In the original primordial soup of baseball, the very idea of organized leagues providing a pipeline of talent to the top teams would have seemed hopelessly optimistic and possibly utopian; there were times during the 19th century when it wasn't even certain that baseball would survive as a professional sport, with National League teams in places like Troy, New York and Fort Wayne, Indiana while major cities like Detroit and New York City had none. Eventually, of course, the National League got its act together and started buying talent from other teams, and by the beginning of the 20th century, the American and National Leagues were clearly at the top of the heap.

All the other teams in the International League, Three-I League, Canadian-American League were independent. They had no responsibility to the major league teams, no subsidies from them, and didn't have to sell their players to other teams if they didn't want to. This changed gradually when Branch Rickey began to invest in minor league teams during his tenure as business manager of the St. Louis Cardinals. This provided the Cardinals with a steady supply of quality players, which made the the team one of the powerhouses of the National League. Other teams followed suit to remain competitive; those that did not, such as the Boston Braves, St. Louis Browns, and both Philadelphia teams, had to subsist on whatever was left over or cast off, and as a result languished in the second division for almost three decades before being bought by owners who could afford to invest in farm systems.

The advent of television in the 1950s killed off many of the smaller farm teams as well as the Negro Leagues*, and the exodus of the Dodgers and Giants to California doomed any chance the Pacific Coast League might have had of forming a third major league. By the end of that decade, just about every minor league team in America was owned by one major league team or another, and over the next forty years, only teams owned directly by the major league teams (mostly in the Gulf Coast and Arizona leagues) and occasional wildcat teams such as the Portland Mavericks and the Utica Blue Sox** would not be bound by affiliation contracts. This gave rise to the situation James' jeremiad addresses.
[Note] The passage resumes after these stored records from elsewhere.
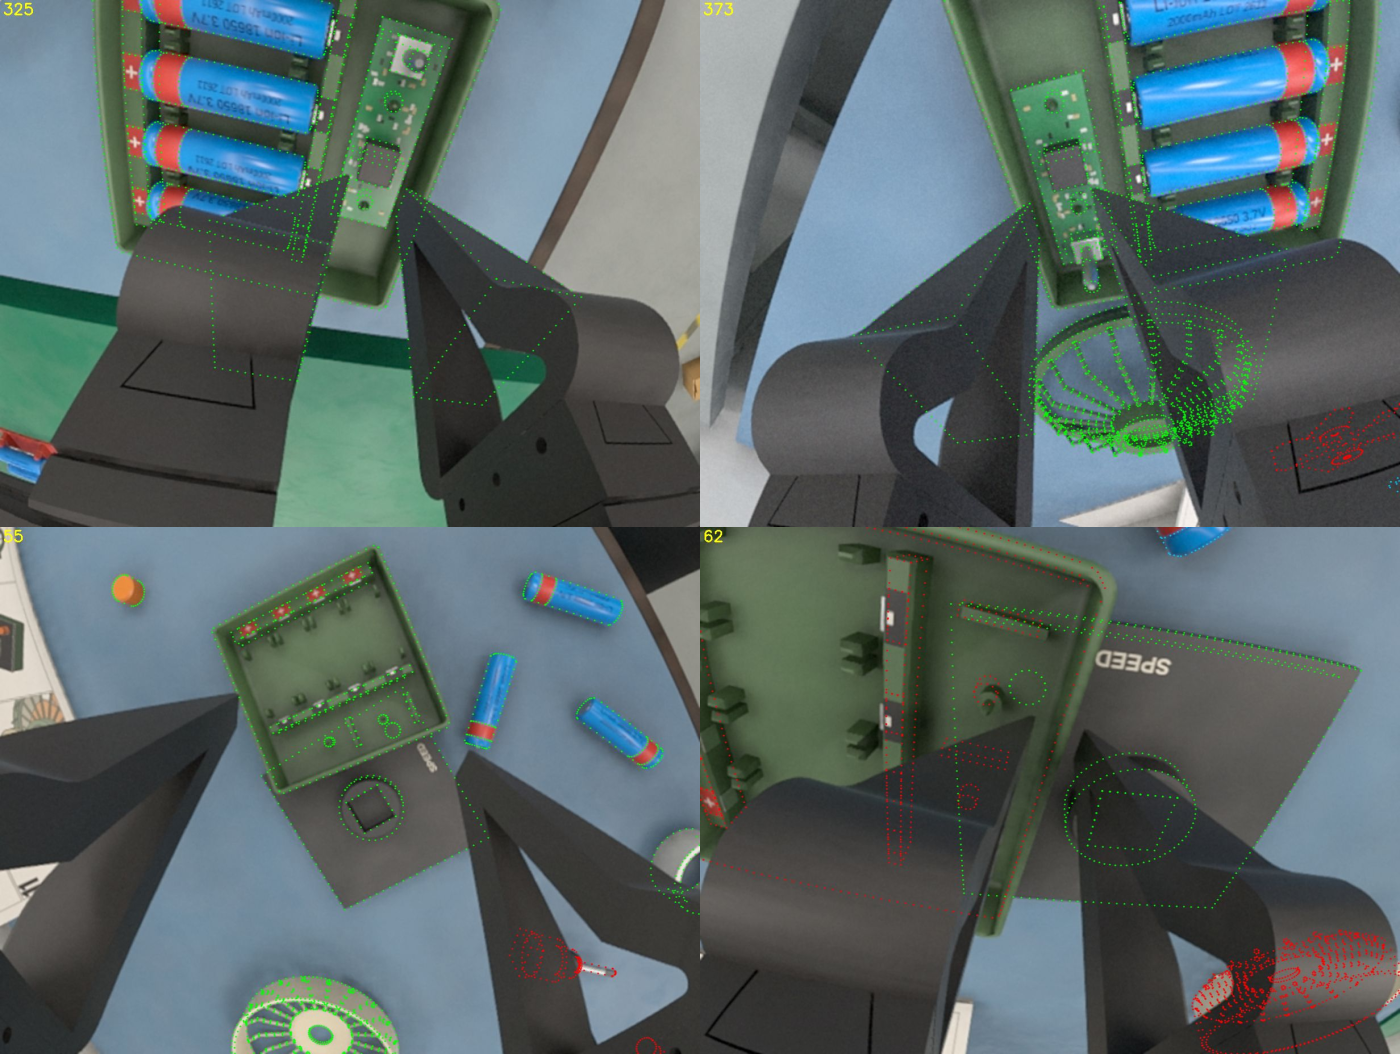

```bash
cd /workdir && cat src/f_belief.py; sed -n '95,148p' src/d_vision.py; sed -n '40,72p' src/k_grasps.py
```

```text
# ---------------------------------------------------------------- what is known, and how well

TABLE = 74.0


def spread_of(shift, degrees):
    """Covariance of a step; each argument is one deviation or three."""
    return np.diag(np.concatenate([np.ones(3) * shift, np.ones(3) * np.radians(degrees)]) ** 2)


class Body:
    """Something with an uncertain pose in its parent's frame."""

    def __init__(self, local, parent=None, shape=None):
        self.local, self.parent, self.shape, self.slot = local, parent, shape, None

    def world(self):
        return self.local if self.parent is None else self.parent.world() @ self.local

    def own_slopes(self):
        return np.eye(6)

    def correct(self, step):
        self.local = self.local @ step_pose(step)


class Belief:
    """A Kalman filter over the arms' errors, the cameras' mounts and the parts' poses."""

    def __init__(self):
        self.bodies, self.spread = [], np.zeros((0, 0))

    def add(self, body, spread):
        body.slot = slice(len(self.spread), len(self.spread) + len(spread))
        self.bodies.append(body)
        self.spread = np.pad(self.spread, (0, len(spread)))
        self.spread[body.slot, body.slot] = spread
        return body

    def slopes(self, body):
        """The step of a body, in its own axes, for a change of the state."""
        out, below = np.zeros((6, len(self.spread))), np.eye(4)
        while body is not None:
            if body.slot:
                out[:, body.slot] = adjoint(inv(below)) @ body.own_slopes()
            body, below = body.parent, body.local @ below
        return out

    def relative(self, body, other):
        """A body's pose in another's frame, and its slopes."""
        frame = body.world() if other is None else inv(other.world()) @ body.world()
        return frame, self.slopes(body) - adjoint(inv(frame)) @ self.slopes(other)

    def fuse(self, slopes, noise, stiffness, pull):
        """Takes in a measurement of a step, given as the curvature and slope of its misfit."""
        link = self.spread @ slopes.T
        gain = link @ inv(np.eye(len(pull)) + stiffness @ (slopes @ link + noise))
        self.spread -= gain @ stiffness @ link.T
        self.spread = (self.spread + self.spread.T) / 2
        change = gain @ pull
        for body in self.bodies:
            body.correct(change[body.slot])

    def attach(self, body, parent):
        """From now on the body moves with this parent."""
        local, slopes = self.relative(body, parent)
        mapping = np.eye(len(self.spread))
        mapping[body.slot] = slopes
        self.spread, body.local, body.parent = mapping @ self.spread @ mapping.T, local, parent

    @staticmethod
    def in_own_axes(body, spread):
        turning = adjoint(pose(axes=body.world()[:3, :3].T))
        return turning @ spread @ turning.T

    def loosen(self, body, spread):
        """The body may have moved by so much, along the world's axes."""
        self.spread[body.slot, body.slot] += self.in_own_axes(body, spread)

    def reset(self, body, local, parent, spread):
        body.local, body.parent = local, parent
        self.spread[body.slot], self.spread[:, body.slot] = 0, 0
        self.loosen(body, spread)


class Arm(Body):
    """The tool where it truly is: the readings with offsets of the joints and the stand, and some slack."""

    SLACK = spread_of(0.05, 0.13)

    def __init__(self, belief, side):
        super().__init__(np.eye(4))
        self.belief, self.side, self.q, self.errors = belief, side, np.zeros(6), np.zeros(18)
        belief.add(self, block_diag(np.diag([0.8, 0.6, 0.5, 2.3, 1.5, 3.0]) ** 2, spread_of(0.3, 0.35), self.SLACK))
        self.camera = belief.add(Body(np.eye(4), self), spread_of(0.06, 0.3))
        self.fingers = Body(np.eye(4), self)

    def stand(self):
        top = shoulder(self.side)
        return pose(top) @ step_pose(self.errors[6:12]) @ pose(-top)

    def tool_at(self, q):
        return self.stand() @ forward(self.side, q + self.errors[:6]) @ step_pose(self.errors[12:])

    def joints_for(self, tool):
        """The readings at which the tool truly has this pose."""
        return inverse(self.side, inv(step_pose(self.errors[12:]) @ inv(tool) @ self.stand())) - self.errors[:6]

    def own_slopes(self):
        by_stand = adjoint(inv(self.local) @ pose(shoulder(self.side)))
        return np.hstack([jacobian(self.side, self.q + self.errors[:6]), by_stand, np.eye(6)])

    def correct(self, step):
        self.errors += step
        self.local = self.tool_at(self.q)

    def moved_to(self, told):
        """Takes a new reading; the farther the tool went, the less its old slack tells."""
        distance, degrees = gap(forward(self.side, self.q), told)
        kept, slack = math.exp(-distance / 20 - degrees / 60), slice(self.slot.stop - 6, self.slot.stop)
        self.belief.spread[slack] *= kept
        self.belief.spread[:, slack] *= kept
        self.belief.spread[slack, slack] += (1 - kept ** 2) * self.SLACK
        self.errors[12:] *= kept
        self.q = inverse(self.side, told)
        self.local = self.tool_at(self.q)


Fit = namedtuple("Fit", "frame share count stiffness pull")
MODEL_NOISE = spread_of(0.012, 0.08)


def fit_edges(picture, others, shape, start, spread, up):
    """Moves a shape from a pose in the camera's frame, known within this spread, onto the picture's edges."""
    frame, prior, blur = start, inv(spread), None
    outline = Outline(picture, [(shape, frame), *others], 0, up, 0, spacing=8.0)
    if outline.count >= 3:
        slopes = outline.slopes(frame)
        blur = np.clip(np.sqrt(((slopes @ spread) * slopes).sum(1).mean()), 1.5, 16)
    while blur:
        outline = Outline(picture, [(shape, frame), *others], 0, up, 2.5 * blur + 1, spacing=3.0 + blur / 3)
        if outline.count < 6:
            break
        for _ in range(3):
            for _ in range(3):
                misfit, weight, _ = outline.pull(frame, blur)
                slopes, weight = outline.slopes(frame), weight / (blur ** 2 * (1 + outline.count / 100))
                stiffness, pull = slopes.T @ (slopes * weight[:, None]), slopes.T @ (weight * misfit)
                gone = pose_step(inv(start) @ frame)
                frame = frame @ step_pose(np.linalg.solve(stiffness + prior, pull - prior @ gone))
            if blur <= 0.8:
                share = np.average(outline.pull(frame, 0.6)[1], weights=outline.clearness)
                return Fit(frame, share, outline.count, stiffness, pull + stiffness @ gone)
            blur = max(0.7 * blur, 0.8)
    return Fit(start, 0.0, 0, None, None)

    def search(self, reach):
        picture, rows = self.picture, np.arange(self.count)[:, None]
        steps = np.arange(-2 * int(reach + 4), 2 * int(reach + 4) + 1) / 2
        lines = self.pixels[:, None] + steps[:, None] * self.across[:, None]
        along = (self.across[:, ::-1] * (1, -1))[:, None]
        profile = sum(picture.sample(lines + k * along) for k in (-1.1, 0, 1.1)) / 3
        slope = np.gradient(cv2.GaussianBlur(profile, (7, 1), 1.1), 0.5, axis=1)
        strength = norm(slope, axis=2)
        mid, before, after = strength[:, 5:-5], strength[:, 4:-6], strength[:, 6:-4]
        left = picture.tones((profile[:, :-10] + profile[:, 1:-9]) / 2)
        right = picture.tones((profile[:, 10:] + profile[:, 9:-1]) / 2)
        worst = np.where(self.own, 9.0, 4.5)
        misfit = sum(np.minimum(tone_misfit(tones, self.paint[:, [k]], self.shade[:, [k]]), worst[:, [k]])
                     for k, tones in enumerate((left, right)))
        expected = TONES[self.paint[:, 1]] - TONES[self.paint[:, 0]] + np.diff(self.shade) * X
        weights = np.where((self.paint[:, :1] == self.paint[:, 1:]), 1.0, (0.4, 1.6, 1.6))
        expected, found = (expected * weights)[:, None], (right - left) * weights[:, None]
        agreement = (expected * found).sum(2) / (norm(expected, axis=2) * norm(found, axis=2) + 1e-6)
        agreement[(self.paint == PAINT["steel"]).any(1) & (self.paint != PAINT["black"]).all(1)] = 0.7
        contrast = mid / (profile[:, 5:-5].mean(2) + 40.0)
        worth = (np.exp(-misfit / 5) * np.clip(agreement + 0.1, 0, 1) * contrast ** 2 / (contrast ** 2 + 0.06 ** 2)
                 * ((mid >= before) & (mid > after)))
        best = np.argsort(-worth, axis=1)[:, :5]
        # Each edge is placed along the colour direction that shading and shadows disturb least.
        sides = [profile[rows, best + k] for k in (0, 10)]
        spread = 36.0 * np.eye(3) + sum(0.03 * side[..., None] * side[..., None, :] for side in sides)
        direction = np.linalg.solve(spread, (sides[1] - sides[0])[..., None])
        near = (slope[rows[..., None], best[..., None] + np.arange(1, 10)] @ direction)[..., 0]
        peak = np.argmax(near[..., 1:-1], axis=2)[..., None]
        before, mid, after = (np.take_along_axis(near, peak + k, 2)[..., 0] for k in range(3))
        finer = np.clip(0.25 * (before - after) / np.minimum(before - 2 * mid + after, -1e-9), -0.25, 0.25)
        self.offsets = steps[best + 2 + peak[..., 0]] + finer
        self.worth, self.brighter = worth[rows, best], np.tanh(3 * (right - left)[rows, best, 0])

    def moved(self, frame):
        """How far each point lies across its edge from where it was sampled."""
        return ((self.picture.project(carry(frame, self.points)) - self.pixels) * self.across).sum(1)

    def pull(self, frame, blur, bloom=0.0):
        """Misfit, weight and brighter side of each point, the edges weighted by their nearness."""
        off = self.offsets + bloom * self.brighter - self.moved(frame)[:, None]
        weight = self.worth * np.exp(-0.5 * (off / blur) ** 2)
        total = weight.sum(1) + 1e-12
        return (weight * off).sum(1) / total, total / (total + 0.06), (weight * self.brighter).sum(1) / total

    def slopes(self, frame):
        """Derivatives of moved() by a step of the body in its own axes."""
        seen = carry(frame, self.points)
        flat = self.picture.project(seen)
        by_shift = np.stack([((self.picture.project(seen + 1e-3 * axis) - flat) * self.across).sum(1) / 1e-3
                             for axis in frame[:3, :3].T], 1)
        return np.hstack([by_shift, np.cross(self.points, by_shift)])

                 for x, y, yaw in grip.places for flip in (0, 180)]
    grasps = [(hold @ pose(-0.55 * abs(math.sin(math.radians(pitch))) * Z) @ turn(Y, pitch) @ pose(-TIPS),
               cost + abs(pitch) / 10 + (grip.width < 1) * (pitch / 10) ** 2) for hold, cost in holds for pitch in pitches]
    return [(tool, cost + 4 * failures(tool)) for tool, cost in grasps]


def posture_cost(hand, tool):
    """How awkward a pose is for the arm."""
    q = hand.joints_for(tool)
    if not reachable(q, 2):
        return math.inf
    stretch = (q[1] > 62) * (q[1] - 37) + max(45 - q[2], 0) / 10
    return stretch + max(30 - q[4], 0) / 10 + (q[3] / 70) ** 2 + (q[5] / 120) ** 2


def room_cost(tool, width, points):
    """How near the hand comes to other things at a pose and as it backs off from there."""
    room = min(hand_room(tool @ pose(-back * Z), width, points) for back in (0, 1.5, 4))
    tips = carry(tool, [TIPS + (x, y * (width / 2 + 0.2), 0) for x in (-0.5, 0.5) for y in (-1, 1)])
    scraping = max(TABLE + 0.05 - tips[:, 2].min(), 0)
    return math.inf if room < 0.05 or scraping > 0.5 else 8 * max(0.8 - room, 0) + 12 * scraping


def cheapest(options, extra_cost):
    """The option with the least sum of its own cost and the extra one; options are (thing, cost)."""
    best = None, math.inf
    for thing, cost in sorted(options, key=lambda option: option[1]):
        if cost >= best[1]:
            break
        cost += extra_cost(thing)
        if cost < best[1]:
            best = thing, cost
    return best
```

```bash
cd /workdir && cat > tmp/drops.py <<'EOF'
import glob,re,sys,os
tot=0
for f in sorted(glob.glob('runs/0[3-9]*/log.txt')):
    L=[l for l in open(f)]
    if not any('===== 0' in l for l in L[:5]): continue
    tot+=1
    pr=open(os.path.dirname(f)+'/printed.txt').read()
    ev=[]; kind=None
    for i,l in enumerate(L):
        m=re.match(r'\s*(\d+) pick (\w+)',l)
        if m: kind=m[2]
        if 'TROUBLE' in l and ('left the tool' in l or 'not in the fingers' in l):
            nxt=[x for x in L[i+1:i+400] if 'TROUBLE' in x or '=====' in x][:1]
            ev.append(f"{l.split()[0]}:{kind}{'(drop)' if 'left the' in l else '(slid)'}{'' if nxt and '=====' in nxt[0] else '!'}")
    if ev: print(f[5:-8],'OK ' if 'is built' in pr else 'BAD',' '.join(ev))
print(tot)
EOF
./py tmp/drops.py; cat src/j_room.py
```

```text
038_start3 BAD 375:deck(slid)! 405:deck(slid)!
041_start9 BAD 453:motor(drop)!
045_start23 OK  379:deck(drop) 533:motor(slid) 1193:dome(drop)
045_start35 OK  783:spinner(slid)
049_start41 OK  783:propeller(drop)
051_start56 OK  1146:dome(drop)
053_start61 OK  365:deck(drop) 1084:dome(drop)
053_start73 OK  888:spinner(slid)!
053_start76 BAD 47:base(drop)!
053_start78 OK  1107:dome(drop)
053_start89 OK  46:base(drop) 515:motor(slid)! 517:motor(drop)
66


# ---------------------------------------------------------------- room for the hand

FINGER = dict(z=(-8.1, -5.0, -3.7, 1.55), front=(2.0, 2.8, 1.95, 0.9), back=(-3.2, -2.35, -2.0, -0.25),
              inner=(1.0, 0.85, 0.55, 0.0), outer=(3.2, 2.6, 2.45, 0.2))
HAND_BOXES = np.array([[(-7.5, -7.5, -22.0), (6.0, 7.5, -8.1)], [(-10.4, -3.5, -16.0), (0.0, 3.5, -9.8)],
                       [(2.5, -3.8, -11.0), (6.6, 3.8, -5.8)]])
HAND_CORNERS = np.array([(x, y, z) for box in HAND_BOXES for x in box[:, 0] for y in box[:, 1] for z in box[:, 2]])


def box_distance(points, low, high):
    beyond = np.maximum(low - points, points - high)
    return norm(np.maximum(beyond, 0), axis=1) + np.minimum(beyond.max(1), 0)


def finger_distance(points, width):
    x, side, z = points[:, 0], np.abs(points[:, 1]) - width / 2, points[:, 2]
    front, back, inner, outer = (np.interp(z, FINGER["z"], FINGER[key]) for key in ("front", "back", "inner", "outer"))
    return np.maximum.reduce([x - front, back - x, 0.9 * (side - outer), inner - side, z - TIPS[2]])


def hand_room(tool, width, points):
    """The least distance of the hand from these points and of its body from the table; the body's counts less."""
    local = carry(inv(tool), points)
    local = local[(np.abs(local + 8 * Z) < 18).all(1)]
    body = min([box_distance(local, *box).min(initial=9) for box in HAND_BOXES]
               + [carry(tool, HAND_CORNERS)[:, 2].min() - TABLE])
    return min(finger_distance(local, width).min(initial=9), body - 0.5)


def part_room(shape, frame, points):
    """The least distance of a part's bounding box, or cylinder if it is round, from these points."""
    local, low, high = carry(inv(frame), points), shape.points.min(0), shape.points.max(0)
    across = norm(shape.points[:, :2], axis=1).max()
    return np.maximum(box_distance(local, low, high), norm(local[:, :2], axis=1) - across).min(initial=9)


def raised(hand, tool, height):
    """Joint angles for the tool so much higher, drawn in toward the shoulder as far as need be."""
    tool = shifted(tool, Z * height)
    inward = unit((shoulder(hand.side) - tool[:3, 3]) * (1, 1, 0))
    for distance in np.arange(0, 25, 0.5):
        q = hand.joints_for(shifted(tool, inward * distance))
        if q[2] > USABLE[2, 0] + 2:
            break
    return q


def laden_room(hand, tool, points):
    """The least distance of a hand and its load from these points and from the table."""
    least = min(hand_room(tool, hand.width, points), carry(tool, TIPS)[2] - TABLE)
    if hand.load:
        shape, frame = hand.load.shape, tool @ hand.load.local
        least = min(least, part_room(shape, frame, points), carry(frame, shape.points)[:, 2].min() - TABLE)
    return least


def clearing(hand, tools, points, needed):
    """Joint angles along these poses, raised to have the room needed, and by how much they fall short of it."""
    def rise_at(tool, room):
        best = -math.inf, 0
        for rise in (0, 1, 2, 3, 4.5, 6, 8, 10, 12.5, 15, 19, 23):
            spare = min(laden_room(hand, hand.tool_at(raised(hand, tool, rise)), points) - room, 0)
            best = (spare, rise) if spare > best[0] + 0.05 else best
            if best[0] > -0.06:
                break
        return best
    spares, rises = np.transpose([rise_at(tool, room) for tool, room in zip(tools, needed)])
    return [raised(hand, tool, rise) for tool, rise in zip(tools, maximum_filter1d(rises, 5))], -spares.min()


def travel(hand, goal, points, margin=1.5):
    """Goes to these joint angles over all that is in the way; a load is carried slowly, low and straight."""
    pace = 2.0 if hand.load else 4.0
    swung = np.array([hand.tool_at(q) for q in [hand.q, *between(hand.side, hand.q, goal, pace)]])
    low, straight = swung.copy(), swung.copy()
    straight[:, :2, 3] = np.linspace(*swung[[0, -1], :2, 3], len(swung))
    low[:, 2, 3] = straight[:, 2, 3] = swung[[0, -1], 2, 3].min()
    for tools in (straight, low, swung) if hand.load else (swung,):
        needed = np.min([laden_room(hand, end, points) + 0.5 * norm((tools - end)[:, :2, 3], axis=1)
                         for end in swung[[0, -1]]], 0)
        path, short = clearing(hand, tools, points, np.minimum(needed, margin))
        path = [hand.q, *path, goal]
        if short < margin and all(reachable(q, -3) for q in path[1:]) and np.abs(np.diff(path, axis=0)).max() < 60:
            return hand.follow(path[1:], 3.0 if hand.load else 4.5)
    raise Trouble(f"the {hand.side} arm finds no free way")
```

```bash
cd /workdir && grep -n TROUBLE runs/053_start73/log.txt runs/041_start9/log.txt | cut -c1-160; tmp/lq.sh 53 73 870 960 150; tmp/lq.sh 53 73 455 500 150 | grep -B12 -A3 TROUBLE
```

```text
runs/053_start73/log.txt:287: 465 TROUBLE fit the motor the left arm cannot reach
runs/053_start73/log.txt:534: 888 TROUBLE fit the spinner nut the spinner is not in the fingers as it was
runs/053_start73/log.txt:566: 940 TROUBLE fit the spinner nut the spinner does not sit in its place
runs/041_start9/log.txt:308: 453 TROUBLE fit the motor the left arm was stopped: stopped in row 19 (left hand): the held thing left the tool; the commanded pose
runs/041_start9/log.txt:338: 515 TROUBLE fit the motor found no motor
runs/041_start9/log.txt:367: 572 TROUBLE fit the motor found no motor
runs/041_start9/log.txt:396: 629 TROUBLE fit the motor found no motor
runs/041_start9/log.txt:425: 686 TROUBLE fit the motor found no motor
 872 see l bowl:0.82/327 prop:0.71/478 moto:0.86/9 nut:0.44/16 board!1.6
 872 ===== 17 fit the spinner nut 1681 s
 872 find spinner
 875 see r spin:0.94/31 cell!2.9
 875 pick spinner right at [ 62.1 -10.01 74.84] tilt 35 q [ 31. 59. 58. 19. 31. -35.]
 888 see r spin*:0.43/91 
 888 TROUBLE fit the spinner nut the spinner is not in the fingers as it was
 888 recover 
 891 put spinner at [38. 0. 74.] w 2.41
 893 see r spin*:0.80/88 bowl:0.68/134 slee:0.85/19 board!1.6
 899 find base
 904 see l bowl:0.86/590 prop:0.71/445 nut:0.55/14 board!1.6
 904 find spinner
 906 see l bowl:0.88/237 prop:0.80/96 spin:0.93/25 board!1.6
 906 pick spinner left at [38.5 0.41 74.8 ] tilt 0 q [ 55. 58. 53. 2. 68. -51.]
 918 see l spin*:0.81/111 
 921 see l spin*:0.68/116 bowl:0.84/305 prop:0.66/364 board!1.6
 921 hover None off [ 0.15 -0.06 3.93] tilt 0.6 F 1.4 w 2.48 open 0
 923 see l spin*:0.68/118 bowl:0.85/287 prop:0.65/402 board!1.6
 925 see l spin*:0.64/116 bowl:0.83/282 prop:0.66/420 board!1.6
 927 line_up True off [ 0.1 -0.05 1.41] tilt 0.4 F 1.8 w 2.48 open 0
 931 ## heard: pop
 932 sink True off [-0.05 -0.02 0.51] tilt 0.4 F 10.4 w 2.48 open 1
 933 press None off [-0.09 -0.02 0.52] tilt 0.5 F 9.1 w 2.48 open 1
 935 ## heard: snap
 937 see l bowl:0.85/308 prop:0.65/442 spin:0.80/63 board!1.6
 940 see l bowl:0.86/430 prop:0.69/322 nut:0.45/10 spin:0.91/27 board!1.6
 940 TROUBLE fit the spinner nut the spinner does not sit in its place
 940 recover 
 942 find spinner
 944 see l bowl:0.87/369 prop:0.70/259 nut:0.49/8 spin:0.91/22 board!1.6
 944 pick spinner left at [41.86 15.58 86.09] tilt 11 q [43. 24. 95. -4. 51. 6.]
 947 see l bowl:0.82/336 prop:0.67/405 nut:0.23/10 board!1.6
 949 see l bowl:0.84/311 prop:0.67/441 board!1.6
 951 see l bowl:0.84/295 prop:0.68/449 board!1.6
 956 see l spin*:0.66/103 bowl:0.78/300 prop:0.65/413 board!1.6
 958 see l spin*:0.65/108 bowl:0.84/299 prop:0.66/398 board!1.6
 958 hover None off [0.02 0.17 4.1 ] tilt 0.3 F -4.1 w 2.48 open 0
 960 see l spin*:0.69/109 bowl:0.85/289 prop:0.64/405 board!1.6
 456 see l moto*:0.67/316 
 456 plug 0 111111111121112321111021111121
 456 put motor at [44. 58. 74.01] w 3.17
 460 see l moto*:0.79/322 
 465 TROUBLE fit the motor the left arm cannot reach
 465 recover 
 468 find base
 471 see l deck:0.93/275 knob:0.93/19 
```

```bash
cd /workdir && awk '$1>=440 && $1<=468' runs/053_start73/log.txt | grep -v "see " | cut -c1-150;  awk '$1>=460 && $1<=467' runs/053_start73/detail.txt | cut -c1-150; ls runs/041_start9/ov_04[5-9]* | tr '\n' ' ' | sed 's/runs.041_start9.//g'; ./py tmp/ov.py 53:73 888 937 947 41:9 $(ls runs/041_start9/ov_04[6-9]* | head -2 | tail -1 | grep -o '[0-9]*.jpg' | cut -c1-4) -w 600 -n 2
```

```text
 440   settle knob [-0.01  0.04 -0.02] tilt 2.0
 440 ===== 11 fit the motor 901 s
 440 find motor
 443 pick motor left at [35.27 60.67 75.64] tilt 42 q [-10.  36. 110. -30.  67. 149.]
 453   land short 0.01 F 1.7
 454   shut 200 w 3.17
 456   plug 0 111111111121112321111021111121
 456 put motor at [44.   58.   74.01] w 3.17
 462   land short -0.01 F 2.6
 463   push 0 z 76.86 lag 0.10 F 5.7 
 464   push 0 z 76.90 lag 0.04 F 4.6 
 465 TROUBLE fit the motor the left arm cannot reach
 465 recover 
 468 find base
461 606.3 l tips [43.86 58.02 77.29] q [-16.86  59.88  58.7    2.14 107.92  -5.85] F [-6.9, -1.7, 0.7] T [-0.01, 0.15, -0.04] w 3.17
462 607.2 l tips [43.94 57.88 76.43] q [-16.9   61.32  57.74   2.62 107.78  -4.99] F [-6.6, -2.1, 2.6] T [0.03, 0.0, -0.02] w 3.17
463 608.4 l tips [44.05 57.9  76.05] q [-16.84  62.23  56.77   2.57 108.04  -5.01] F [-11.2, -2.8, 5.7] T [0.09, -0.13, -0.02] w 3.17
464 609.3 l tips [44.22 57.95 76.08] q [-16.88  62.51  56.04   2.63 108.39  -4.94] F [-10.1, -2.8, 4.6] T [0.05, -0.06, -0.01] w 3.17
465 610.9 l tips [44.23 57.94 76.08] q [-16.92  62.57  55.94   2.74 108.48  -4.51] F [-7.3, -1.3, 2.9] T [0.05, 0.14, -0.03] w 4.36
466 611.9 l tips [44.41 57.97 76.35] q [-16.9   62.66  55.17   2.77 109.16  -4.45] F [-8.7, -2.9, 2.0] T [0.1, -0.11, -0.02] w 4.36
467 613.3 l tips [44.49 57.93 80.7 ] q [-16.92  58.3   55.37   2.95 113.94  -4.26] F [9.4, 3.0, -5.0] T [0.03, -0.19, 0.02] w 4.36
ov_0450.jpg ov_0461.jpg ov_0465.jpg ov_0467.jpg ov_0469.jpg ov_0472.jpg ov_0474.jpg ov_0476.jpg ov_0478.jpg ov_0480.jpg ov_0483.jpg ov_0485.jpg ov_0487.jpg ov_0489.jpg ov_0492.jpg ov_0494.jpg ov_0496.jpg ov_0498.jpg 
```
Originally the farm teams formed a pyramid, with major league teams owning dozens of minor league clubs, but over time the pyramids shrank into a pipeline, partially because college baseball programs began to do for free what Class D and C minor league teams had done, and partially because providing players, coaches, managers and equipment to the minor league clubs became a significant cost to the parent clubs, especially when signing bonuses began to increase. Paradoxically, this narrowing of the player development pyramid into a pipeline has given the minor leagues some bargaining leverage against their major league patrons, and at the same time, the high cost of attending a major league baseball game has drawn attention to the less expensive option of minor league baseball. New owners have worked to get better parks, provide more entertainment for fans, and in general improve the minor league baseball experience for the fans, an example that the major leagues are belatedly following.

So almost fifteen years after James' essay, things have improved somewhat in minor league baseball for the operators and the players, and there is even some competition in the form of the independent minor leagues. Still, as far as the kind of baseball being played and its connection to the fans in places like Hagerstown, Indianapolis and Baton Rouge, it might as well be professional wrestling.

*These had dwindled to virtual farm teams themselves, although no formal ties existed and players were often signed by the major league teams without regard to whether they were already under contract to a Negro League team or not.

**The season spent by the Blue Sox as an independent team is chronicled in Roger Kahn's Good Enough To Dream.